3. What is the time complexity of the algorithm for partitioning an array?

The time complexity for the best way to partition an array into three equal sum parts is O(n). Here, n is the length of the array. We get this efficiency by making one pass to find the total sum. Then we make another pass to find the three parts. This is very important when we work with big arrays.

4. Can the partition array into three equal sum parts problem have multiple solutions?

Yes, the partition array into three equal sum parts problem can have many valid solutions. Different groups of subarrays can give the same total sum.

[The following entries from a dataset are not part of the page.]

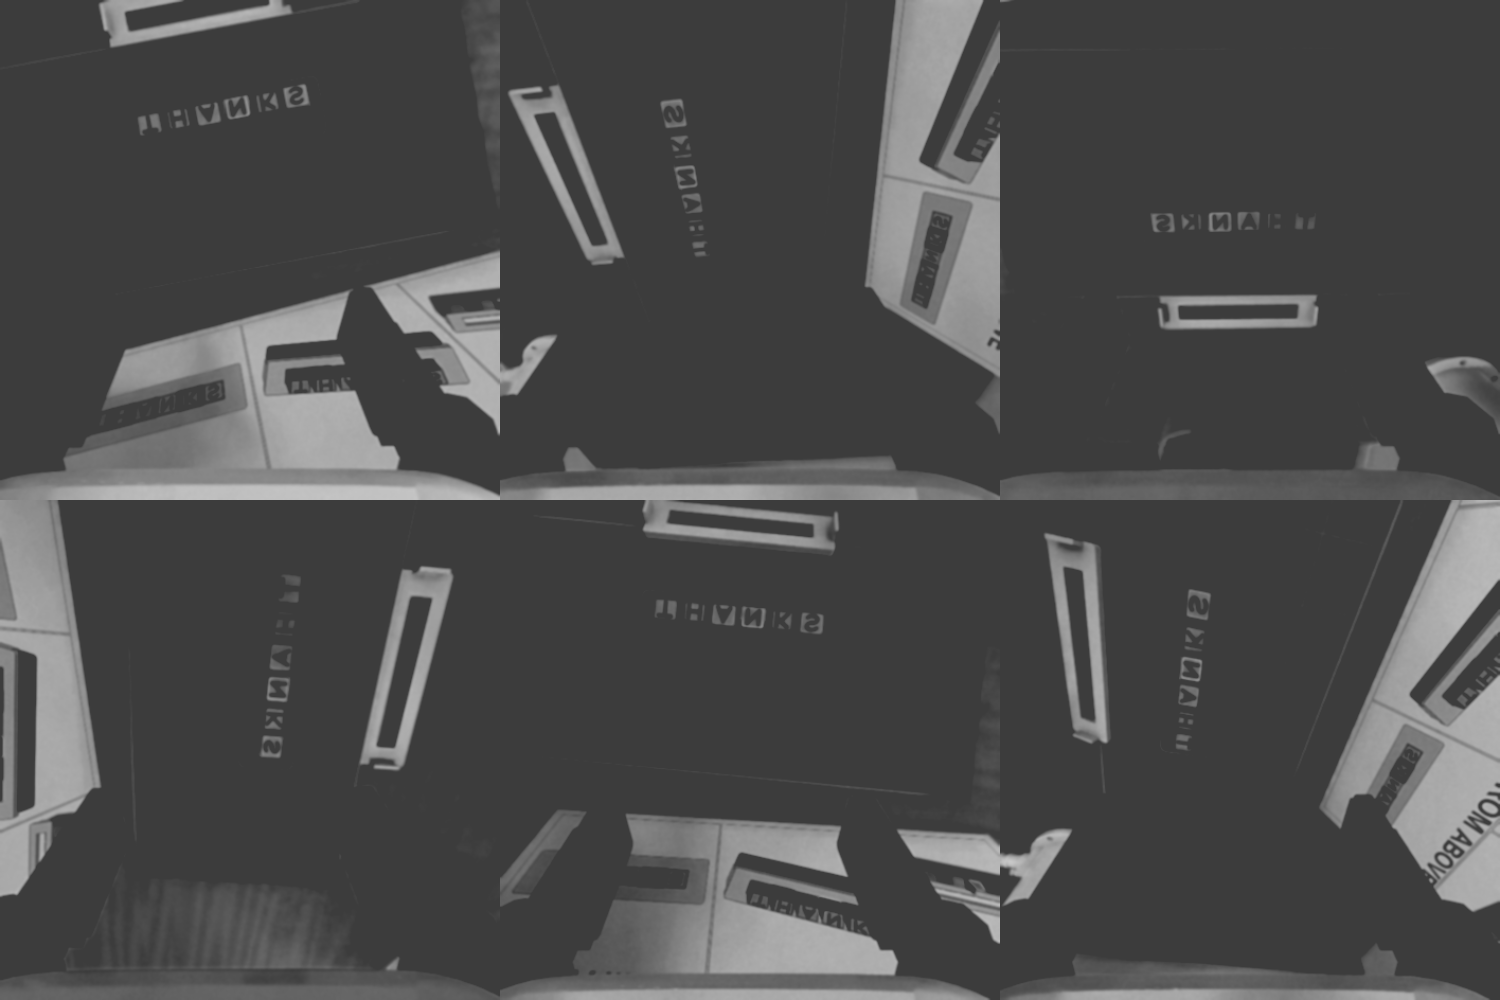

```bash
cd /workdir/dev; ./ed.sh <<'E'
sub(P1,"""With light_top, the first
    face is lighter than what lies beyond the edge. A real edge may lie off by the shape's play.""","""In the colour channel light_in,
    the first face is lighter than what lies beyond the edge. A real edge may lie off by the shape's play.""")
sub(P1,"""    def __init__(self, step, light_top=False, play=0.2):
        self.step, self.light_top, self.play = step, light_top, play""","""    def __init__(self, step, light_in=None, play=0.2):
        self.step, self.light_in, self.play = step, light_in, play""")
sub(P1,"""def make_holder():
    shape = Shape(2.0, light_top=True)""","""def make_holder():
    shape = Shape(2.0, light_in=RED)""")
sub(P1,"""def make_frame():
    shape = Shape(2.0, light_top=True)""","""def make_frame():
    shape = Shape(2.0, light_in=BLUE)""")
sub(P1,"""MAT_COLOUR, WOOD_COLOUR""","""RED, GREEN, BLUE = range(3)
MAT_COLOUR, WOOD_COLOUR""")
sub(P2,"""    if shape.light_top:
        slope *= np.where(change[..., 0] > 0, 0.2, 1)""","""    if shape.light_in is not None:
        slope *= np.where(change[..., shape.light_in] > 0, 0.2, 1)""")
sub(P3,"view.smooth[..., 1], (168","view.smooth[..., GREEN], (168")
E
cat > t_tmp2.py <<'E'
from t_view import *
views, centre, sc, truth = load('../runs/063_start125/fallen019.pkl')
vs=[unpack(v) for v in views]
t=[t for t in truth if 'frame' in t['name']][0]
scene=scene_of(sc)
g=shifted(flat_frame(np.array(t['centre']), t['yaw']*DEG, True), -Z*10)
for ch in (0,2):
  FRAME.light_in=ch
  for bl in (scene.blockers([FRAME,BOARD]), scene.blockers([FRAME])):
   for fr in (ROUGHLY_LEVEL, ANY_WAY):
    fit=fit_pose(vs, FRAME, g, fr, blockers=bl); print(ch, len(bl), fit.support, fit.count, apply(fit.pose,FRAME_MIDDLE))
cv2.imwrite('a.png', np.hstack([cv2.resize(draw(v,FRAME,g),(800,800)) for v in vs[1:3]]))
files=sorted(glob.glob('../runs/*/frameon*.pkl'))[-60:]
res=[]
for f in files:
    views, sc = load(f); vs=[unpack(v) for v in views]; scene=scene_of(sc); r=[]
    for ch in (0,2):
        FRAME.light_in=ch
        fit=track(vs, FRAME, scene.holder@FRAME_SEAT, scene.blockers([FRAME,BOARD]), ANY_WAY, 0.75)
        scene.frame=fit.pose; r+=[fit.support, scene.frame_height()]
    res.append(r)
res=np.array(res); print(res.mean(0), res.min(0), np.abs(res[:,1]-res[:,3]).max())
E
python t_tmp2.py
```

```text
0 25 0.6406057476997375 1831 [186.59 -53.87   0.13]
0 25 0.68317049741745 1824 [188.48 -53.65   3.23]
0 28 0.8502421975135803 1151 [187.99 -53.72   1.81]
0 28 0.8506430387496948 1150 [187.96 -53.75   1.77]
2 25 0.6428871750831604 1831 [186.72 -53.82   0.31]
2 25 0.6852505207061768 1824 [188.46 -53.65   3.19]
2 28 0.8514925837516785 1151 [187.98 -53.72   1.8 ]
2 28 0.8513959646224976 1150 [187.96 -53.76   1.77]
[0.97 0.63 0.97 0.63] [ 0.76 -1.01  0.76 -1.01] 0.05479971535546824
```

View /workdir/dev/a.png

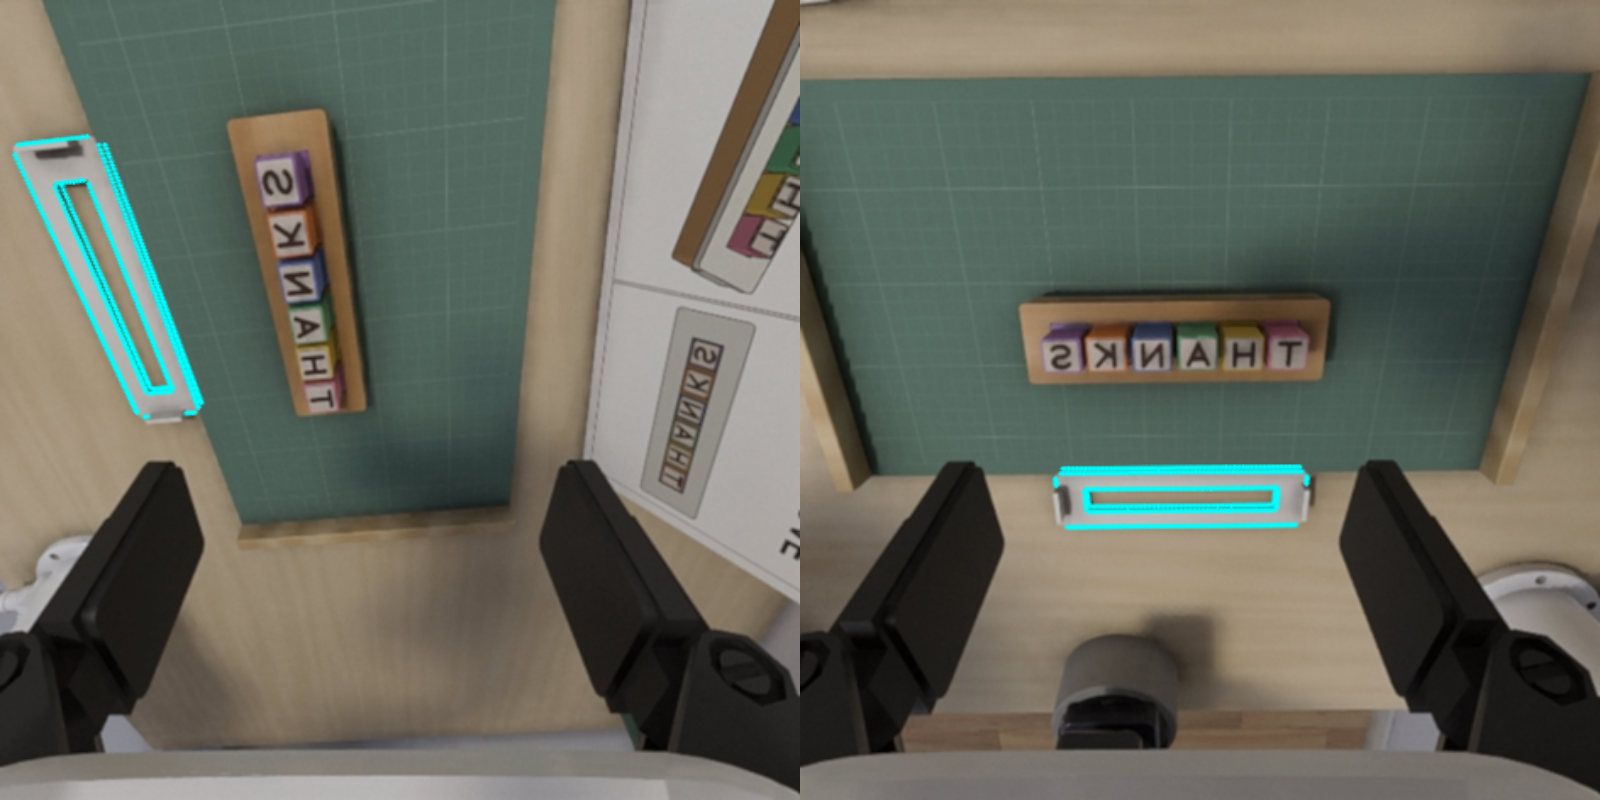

So even if the problem wants us to find any valid way to partition, we must make sure that each part is next to each other and adds up to the target value.

5. Are there any edge cases to consider when partitioning an array?

When we partition an array into three equal sum parts, we must think about edge cases. These include arrays that have less than three elements, arrays with negative numbers, and arrays where the total sum is zero. Each of these cases can change how we can partition the array correctly. So we need to deal with them right in our work.

For more helpful tips on array problems, check our articles on Array Two Sum and Array Contains Duplicate. These topics can help us understand more about how to work with arrays.